The purpose of this work is to study the effect of graphene oxide on the microviscosity of the erythrocyte membranes and on the blood plasma proteins (primarily, on serum albumin (SA) as the prevailing protein in blood plasma) using the spin labeling method. Microviscosity is an important parameter of cell membranes that can characterize the enzymatic activity of membrane-bound enzymes, a structure and functioning of ion channels in membranes, a membrane permeability, and bioavailability of drugs. Information on structure transformation of the blood plasma proteins at adsorption on graphene oxide is very useful to evaluate the biocompatibility or toxicity of this nanomaterial. In our study, we exploit the spin probe method, which is successfully used in molecular biology, pharmacology, and biomedical researches [10, 11]. In this method, the transformation of electron spin (paramagnetic) resonance (ESR) spectrum of stable nitroxyl radical (probe or labeling) [12, 13] after binding with a biological object is controlled. In our experiments from ESR spectra of probes with lipophilic organic components, the correlation time τc of Brownian rotational diffusion of the probes in cell membranes and in hydrophobic cavities of plasma proteins can be evaluated before and after adsorption on graphene oxide. The obtained results give the possibility to evaluate the changes in the structure of membranes of cells and plasma proteins upon binding with graphene oxide.

2. Experimental Details

2.1. Materials

Graphene oxide (powder, 15–20 sheets) was purchased from Sigma-Aldrich (Europe) and used as received (Product Number: 796034). A water suspension of GO powder was ultrasonicated in the water bath for 60 minutes and then centrifuged (3000 g, 20 minutes) to remove the large fragments. An initial concentration of GO in water suspension was 300 μg/ml. GO concentration in aqueous suspension in erythrocytes or plasma solutions was 70 μg/ml. Prior to the experiment, GO suspension was ultrasonicated for 30 minutes by Ultrasonic Cleaner.

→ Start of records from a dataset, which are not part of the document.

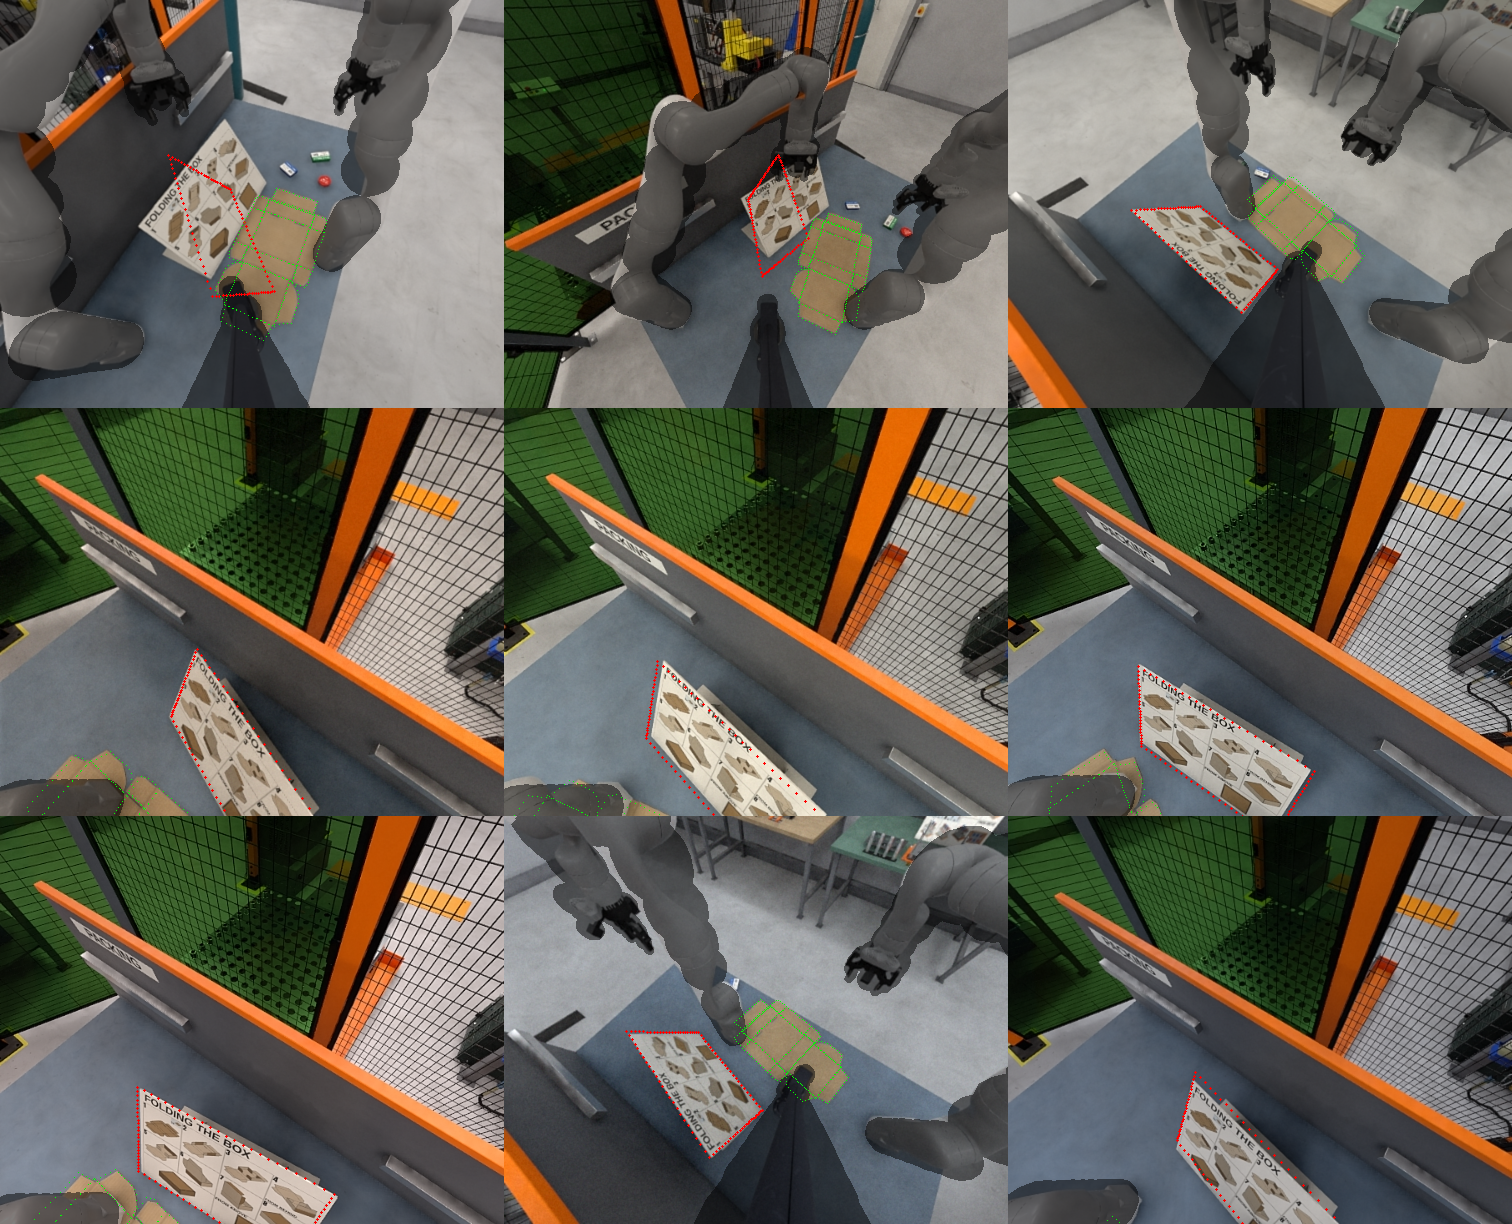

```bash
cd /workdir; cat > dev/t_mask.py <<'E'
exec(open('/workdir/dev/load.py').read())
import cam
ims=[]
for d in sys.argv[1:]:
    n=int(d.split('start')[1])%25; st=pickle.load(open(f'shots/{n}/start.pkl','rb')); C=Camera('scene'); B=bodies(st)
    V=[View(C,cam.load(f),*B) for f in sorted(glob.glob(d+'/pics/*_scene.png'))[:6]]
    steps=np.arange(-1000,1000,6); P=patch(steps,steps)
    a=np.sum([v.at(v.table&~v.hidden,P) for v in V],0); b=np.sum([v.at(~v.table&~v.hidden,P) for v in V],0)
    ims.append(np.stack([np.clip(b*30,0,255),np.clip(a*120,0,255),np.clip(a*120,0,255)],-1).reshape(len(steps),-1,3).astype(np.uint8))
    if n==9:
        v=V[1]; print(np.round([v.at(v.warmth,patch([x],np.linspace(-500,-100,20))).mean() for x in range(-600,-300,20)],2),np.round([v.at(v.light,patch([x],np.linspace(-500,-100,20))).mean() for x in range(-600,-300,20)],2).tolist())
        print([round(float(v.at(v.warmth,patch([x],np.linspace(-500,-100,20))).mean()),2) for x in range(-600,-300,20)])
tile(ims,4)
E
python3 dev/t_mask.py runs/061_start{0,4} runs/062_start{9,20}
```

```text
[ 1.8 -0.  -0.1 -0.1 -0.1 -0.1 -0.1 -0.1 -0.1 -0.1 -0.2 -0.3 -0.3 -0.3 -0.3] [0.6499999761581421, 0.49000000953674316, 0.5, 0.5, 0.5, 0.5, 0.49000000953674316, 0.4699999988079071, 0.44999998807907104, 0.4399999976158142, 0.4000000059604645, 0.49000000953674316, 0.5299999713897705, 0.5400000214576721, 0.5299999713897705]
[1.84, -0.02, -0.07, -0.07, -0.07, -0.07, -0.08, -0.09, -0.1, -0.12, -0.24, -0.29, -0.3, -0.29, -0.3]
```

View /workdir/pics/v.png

For ESR experiments as stable spin probes, we selected two nitroxyl radicals, whose structures are shown in Figure 1. These spin probes are prepared from palmitic acid and were provided by Prof. Igor A. Kirilyuk. Injection of probes 1 and 2 (Figure 1) to the suspension of erythrocytes or blood plasma was occurred by means of adding of concentrated probe solution of dimethylsulfoxide (DMSO). To escape a toxic effect of DMSO, its final concentration in suspension was not above 1%.

Figure 1: Structure of spin probes used in the experiment.

Erythrocytes and blood plasma used in the research were obtained from blood of male rats according to the technique described earlier [13]. Erythrocytes were obtained from the blood by means of triple washing with physiological solution (0.9% of NaCl) prepared on the sodium phosphate buffer (5 mM, pH 7.2), with further centrifugation during 20 min with the speed of 3000 rpm. Supernatant obtained after the first centrifugation was used as blood plasma. For our experiments, the obtained erythrocytes and plasma of the rat blood after centrifugation was diluted 2-fold with physiological solution. Our estimation showed that the number of erythrocytes in 1 mm3 was about 9·106 and the SA concentration in the diluted blood plasma was about 34 mg/ml.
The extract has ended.